A major downside of step-up facility is that it turns out to be more expensive over the entire tenure of the loan compared to a normal loan repayment. While in a normal EMI, the ratio of interest and principal components is around 80:20, in step up repayment the ratio of interest component surges to 95:5, i.e. your initial instalments have a high share of interest payment.
Accelerated Repayment Facility
This is similar to step-up repayment facility but with a small difference. Under this a borrower has the flexibility to increase the EMI amount if he gets to have a surplus money or when his disposable income rises. The greatest advantage of this facility is that it helps the borrower to repay the loan faster and save on interest outgo.
As Raj of CreditVidya adds, “Under this scheme the borrower can increase his EMI payment. For example, if his EMI is 20,000 he can start paying 30,000 to repay his loan faster and save interest on loan.”
Balloon Repayment Mode
This is again similar to step up repayment facility, but with a thin difference.
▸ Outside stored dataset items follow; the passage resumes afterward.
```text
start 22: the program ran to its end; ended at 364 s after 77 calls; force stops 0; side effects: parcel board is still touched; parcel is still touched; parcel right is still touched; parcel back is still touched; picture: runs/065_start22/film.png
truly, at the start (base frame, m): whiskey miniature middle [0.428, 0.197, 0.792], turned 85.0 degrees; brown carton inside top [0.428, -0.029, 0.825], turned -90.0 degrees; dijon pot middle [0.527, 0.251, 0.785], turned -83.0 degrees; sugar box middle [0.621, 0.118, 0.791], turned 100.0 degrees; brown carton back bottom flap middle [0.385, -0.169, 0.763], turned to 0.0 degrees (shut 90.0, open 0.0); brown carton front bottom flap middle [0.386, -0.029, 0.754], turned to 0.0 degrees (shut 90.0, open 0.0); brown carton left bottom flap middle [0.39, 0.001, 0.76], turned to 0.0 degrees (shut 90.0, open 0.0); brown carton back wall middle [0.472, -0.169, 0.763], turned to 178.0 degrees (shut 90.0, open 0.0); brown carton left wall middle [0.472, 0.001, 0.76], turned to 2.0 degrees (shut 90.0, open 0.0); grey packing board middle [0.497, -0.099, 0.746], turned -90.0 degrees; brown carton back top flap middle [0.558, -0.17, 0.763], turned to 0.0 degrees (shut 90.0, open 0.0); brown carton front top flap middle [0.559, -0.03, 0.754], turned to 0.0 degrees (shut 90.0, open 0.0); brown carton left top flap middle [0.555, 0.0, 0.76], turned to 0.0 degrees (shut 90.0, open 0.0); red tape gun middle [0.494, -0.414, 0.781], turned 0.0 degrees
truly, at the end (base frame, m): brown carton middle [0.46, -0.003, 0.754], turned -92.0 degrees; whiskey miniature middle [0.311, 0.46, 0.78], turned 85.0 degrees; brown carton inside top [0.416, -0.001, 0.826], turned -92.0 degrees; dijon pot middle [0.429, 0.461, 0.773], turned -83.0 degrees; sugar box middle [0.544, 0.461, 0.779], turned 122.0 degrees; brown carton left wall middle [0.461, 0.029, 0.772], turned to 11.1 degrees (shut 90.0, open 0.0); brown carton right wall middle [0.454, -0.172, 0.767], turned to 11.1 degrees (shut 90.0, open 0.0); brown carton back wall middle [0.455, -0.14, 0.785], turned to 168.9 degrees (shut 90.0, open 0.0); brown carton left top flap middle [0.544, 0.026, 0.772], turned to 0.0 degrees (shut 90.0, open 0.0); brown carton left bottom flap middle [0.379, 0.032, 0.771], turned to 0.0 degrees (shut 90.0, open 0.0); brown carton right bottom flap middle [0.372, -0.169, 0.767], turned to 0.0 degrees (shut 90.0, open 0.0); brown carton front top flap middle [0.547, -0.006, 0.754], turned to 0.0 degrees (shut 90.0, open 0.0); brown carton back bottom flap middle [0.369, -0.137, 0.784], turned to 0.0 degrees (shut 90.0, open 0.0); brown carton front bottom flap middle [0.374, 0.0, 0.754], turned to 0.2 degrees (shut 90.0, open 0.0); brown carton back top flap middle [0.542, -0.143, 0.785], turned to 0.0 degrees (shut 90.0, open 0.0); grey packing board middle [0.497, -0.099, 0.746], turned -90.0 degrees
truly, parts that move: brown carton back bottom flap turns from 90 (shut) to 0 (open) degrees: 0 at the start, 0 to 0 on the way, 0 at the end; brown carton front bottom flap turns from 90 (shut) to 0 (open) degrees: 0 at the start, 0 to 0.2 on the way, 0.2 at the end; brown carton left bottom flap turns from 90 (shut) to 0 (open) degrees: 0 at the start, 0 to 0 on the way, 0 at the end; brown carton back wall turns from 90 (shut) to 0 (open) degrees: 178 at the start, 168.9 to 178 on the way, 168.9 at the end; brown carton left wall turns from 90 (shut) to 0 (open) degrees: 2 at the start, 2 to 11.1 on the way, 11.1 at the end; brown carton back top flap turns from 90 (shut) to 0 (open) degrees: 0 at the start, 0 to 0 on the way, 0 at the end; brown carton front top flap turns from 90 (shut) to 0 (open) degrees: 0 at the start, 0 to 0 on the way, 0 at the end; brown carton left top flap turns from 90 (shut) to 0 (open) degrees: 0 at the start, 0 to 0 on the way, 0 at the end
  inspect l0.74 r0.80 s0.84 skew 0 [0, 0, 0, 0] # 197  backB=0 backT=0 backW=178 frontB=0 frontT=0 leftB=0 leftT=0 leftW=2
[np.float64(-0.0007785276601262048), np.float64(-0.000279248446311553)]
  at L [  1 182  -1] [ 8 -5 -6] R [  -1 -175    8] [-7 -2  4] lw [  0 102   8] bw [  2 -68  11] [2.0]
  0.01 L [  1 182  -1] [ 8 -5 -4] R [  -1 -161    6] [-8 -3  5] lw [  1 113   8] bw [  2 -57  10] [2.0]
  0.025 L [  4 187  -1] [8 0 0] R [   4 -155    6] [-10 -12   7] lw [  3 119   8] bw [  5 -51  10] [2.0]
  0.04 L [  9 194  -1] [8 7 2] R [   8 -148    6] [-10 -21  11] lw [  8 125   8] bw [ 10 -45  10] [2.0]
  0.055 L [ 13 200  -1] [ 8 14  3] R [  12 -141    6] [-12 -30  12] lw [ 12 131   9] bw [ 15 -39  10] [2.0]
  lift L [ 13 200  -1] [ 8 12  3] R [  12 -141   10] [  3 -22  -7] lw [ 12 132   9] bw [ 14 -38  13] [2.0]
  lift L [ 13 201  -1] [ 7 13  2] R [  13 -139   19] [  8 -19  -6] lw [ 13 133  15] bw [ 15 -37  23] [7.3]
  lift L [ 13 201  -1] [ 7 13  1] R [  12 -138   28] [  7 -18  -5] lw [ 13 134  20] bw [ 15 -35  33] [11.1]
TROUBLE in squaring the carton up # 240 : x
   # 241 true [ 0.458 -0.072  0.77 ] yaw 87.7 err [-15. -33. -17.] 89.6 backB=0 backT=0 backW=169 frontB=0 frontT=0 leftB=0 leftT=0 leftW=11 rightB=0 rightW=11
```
Here too the borrower pays a small EMI instalment during initial years, but unlike step-up repayment the EMI outgo inflated excessively after a certain period, akin to a balloon. Hence the name. For instance, if under step-up facility the EMI payment were Rs 10,000 in the first two years, Rs 13,000 in five years and Rs 15,000 in, say, eight years, under balloon repayment plan the EMI could be Rs 5,000 in initial years but could shoot up to Rs 13,000 or 15,000 after a couple of years.
Step Down Repayment Facility
Contrary to step up repayment, under step down or flip repayment facility, the EMI is higher in initial years but decreases later. While step up repayment is suitable for young executives expecting rise in their income, step down repayment is appropriate for those expecting their income level to fall in coming years. For instance, people who are going to retire in a few years.
Jitendra Solanki, SEBI Registered Investment Adviser and CFP, JS Financial Advisors, New Delhi, says, “This plan is most suitable for people who borrow loan at higher age i.e. mostly senior citizen or nearing retirement. Since the income capacity alters at later stage, the lower repayment helps in keeping your finances in manageable limits.”
Tranche Repayment Facility
This mode of repayment is suitable for borrowers of an under-construction property. Under this facility, lenders provide facility to borrowers to pay interest as well as the principal right from the beginning, instead of paying pre-EMI. In an under construction property the EMI starts only after loan is fully disbursed and the property is completed. Till final disbursement of the loan, the borrower has to pay interest — called pre EMI interest — on the loan amount drawn by the bank. Pre-EMI is payable every month from the date of each disbursement till the date of commencement of EMI.
However, if you have tranched your repayment, you could save much on your interest cost by circumventing pre-EMI.
“This option is given generally for under-construction project wherein the customer can start their EMI rather than paying only interest in terms of Pre-EMI towards the loan partly disbursed,” adds Raj.
This means if you tranche your repayment, you could choose the instalment amount you want to pay till the time the property is ready for possession. The amount paid above the interest by you goes towards principal repayment. The biggest advantage of this plan is that you can start EMI even when the property is under construction and hence can repay the loan faster. Further, you can save on the interest outgo on the loan too as the principal is repaid faster.
So before you choose a repayment option, keep in mind that the chosen facility is affordable, it enhances your repayment capacity and gives you tax benefits.